Pengacara Kondang Henry Indraguna Mendapatkan Pangkat Tinggi Dari Keraton Solo

Henry Indraguna saat di temui awak media di Lor in Tadi siang.

Solo, Kabarjoglo.com  – Pengacara Henry Indraguna mendapatkan gelar bangsawan Kanjeng Pangeran Arya dari Sinuhun KGPHPA Tedjowulan, bertempat di Hotel Lor In Surakarta.Selasa (24/4/2018) Siang.

Pemberian gelar yang ia terima merupakan ketiga kalinya yang semula berjuluk Kanjeng Raden Tumenggung (KRT),  Kanjeng Raden Arya Tumenggung (KRAT) menjadi Kanjeng Pangeran Arya (KPA) Henry Indraguna, SH., C.L.A., C.I.L. Saat ini Lebih hati-hati dalam bersikap, mengikuti aturan  Kasunanan Surakarta dan  dipercaya sebagai Pengacara Keraton merupakan suatu kehormatan sekaligus tugas baru yang harus Henry pikul sekarang.

Bacaan Lainnya

Selain mempersiapkan diri sebagai Bacaleg DPR RI ia juga fokus pada firma hukum yang telah membawa dirinya dalam keberhasilan  berkarir.

Mencari Kebenaran merupakan prinsip dasar pekerjaan Jenry sebagai pengacara, bagaimanapun bila seseorang hanya ingin menang dengan cara salah maka akan ia tolak dengan bijak.

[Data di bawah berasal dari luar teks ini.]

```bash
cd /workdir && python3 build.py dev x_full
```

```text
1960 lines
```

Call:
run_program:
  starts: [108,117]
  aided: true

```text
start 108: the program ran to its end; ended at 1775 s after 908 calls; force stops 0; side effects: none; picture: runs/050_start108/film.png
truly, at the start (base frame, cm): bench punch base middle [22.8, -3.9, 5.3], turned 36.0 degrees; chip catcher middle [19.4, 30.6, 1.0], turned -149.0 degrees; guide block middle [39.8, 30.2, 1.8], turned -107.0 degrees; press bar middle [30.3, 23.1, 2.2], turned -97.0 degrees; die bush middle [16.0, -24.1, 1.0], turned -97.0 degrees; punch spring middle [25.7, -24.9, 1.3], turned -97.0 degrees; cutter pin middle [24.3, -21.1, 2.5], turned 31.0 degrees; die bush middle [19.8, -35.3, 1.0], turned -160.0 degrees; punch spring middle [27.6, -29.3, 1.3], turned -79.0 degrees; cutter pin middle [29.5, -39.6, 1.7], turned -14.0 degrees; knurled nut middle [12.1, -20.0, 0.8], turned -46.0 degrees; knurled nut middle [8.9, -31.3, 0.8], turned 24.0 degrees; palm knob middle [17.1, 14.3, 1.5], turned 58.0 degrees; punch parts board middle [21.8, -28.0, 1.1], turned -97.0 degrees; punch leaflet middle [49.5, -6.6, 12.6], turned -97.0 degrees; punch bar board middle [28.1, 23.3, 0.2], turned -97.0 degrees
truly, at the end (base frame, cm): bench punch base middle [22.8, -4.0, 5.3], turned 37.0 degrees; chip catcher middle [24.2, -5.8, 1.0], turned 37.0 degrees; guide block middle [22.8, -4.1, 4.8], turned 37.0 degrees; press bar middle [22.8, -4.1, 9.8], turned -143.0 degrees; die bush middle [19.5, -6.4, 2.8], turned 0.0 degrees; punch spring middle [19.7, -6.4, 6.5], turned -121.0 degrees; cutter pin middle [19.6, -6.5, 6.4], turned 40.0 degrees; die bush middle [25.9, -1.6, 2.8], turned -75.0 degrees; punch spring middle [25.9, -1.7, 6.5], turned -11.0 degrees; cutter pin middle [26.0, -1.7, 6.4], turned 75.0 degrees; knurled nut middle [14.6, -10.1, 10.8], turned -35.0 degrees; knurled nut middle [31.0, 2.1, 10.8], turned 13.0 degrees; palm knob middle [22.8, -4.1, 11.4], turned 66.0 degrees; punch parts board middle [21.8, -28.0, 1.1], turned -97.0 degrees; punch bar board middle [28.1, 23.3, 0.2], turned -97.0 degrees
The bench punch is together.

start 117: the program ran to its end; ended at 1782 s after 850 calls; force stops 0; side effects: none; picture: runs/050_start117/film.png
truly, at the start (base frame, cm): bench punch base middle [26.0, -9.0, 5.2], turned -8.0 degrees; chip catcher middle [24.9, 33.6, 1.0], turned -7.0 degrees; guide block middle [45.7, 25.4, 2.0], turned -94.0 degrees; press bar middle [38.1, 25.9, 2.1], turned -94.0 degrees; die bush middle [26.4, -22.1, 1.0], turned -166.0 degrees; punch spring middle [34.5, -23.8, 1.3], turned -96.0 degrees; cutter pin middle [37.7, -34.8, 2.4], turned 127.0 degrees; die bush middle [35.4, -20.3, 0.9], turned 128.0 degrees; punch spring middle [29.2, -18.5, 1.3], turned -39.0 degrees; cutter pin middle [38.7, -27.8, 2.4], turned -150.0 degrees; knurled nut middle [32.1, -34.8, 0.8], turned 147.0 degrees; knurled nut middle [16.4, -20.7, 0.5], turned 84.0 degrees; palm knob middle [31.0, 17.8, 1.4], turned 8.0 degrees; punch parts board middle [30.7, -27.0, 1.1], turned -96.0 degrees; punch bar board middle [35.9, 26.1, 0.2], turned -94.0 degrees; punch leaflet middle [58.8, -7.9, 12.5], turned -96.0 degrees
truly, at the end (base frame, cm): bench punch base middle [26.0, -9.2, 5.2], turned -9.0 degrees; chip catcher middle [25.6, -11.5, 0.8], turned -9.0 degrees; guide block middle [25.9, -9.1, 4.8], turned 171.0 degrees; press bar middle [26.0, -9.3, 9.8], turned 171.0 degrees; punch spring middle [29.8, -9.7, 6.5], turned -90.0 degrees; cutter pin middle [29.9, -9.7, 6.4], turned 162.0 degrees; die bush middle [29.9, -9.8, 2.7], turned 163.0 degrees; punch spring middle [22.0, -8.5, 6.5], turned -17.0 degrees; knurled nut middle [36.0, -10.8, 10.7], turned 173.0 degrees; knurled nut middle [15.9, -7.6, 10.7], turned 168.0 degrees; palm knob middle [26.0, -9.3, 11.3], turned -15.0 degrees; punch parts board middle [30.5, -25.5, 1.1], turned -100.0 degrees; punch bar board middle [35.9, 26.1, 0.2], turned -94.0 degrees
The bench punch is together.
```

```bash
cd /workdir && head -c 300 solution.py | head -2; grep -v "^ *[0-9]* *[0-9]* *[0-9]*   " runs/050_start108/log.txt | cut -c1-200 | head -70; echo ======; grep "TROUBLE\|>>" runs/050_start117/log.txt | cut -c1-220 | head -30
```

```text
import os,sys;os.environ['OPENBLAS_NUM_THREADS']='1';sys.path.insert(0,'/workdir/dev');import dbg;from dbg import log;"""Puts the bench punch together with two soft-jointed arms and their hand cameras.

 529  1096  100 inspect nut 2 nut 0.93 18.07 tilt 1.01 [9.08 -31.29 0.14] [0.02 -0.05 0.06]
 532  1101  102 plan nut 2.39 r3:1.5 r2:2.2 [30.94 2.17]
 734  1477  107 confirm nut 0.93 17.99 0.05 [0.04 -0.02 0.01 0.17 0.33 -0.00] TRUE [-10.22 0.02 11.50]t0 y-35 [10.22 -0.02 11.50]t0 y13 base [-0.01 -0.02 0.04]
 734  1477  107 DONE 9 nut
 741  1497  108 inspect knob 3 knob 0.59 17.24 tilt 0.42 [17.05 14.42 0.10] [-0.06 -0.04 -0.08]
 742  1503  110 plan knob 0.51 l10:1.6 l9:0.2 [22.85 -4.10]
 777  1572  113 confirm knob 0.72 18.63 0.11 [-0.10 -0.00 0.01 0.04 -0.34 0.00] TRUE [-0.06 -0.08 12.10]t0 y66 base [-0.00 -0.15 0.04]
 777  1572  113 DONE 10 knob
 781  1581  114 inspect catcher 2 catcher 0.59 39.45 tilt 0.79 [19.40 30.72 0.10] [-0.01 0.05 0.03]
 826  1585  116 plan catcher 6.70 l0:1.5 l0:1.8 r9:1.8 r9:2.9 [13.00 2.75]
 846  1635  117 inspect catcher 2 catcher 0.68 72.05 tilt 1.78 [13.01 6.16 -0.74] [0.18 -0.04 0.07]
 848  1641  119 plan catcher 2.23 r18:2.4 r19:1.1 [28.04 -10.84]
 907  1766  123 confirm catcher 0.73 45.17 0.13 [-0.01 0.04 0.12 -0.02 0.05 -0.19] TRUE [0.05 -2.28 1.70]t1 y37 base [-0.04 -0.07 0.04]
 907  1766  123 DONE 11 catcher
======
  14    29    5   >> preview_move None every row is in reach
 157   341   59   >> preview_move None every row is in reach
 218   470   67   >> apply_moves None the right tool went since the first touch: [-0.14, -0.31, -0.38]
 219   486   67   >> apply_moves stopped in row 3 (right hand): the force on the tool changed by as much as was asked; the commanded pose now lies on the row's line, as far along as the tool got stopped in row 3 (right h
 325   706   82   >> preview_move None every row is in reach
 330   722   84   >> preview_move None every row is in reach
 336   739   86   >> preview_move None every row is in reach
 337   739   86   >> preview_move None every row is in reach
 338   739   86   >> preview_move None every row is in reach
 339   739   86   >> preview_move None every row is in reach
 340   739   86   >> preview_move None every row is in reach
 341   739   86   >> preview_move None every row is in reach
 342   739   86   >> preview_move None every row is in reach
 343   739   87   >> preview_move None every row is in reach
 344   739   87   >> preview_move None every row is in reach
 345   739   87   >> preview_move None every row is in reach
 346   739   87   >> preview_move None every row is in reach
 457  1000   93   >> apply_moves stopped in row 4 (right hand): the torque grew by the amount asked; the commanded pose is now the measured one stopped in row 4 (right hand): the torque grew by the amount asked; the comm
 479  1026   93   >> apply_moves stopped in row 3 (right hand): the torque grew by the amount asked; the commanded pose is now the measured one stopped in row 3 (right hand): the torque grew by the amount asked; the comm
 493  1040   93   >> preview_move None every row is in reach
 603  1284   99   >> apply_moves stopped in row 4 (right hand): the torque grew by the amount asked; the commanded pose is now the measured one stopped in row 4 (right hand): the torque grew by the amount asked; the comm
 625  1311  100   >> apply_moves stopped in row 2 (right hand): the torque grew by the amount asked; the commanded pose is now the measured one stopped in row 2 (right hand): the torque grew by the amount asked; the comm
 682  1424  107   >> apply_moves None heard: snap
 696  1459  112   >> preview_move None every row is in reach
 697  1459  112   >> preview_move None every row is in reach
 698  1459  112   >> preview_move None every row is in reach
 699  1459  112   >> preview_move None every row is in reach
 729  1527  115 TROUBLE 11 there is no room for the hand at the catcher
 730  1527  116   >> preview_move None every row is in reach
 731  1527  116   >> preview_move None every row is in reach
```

“ Saya akan berusaha semaksimal mungkin membantu orang yang terdzalimi karena saya ingin menegakkan keadilan dan kebenaranagar hukum itu tidak tajam kebawa tumpul keatas”, ujarnya.

Mengenakan Beskap (pakaian adat jawa) ia mengungkapkan kerja kerasnya selama ini tidaklah instan, ia membutuhkan perjuangan merangkak dari bawah. Henry lahir dari keluarga kurang mampu, tinggal bersama bapak dan saudara-saudaranya di Wonogiri hanya untuk makan saja sudah susah. Ia tahu betul kerasnya hidup maka dari itu ia ingin menolong mereka yang membutuhkan.

Dulu Dulu awal berkarir Henry ikhlas dibayar hanya Rp 250.000 hingga Rp.500.000 bahkan dengan ucapan terimakasih, tangisan bahagia klien sudah membuatnya merasa puas.

“Tidak mudah bagi lembaga hukum membantu orang kesusahan dengan finansial minim, tapi saya sepenuh hati berusaha mengukurkan tangan terlebih saat memenangkan suatu kasus itu perasaan luar biasa memuaskan dalam diri saya”,ungkapnya tersenyum.

Pria 45 tahun ini merasakan hasil dari pekerjaan tulusnya selama ini, sudah banyak klien yang ia tangani mulai dari artis-artis tanah air hingga masyarakat biasa. Bahkan tanpa diminta ia sering kali melihat kebawah, memberikan bantuan kepada mereka yang membutuhkan.

Salah satu kasus yang mengusiknya sekarang dimana terdapat seorang nenek berusia 92 tahun dipenjara  Seorang Ibu berusia  dituntut oleh  anak kandungnya di Pengadilan, semua itu merupakan anak kandung hanya masalah yang seharusnya bisa ditempuh secara damai dan berperikemanusiaan.

Henry mengungkapkan masih banyak kasus diluar sana yang membutuhkan keadilan dan kebenaran, kita yang lebih beruntung dari mereka setidaknya bisa memberikan sesuatu yang berguna.

“ Prestasi atau suatu hal yang saya dapatkan merupakan kerja keras dan anugerah dari tuhan, saya berupaya menjaganya dan menjadikan sebuah inspirasi yang berguna bagi banyak orang terutama warga Solo,”ujarnya mantap.

Kini Henry terus mengembangkan lembaga hukumnya dan berjuang memberikan apa yang ia bisa untuk kepentingan masyarakat khususnya menengah kebawah.